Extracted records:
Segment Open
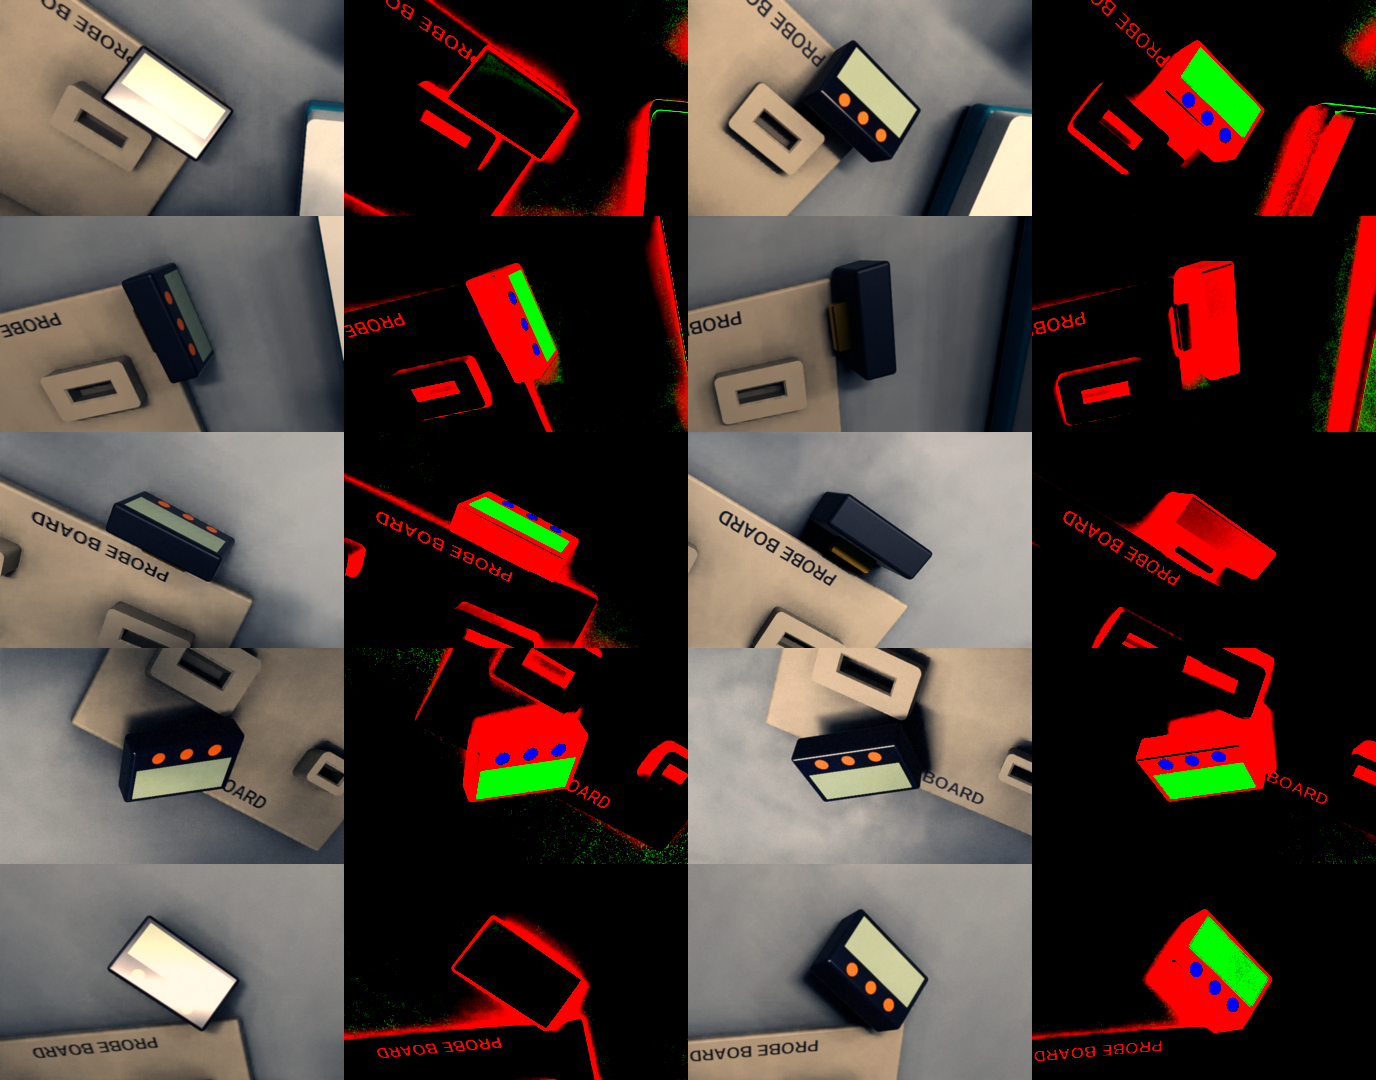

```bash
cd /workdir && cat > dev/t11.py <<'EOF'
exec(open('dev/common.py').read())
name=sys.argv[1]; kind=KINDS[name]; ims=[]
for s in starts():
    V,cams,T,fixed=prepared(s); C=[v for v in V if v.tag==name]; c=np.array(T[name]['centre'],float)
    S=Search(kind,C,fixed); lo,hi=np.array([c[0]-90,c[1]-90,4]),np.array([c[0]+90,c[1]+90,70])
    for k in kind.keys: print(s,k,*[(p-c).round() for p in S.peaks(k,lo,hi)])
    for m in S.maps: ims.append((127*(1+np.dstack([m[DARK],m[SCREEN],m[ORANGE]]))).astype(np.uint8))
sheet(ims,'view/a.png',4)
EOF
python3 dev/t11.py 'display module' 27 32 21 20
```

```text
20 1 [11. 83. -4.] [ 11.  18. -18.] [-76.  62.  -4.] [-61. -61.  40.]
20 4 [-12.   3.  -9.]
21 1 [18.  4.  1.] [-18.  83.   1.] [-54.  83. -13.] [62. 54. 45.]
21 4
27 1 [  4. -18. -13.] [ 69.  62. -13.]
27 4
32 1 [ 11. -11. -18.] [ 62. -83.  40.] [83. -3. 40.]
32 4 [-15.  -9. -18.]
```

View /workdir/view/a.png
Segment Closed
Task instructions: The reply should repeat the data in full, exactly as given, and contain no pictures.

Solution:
```bash
cd /workdir && cat > dev/t11.py <<'EOF'
exec(open('dev/common.py').read())
name=sys.argv[1]; kind=KINDS[name]; ims=[]
for s in starts():
    V,cams,T,fixed=prepared(s); C=[v for v in V if v.tag==name]; c=np.array(T[name]['centre'],float)
    S=Search(kind,C,fixed); lo,hi=np.array([c[0]-90,c[1]-90,4]),np.array([c[0]+90,c[1]+90,70])
    for k in kind.keys: print(s,k,*[(p-c).round() for p in S.peaks(k,lo,hi)])
    for m in S.maps: ims.append((127*(1+np.dstack([m[DARK],m[SCREEN],m[ORANGE]]))).astype(np.uint8))
sheet(ims,'view/a.png',4)
EOF
python3 dev/t11.py 'display module' 27 32 21 20
```

```text
20 1 [11. 83. -4.] [ 11.  18. -18.] [-76.  62.  -4.] [-61. -61.  40.]
20 4 [-12.   3.  -9.]
21 1 [18.  4.  1.] [-18.  83.   1.] [-54.  83. -13.] [62. 54. 45.]
21 4
27 1 [  4. -18. -13.] [ 69.  62. -13.]
27 4
32 1 [ 11. -11. -18.] [ 62. -83.  40.] [83. -3. 40.]
32 4 [-15.  -9. -18.]
```

View /workdir/view/a.png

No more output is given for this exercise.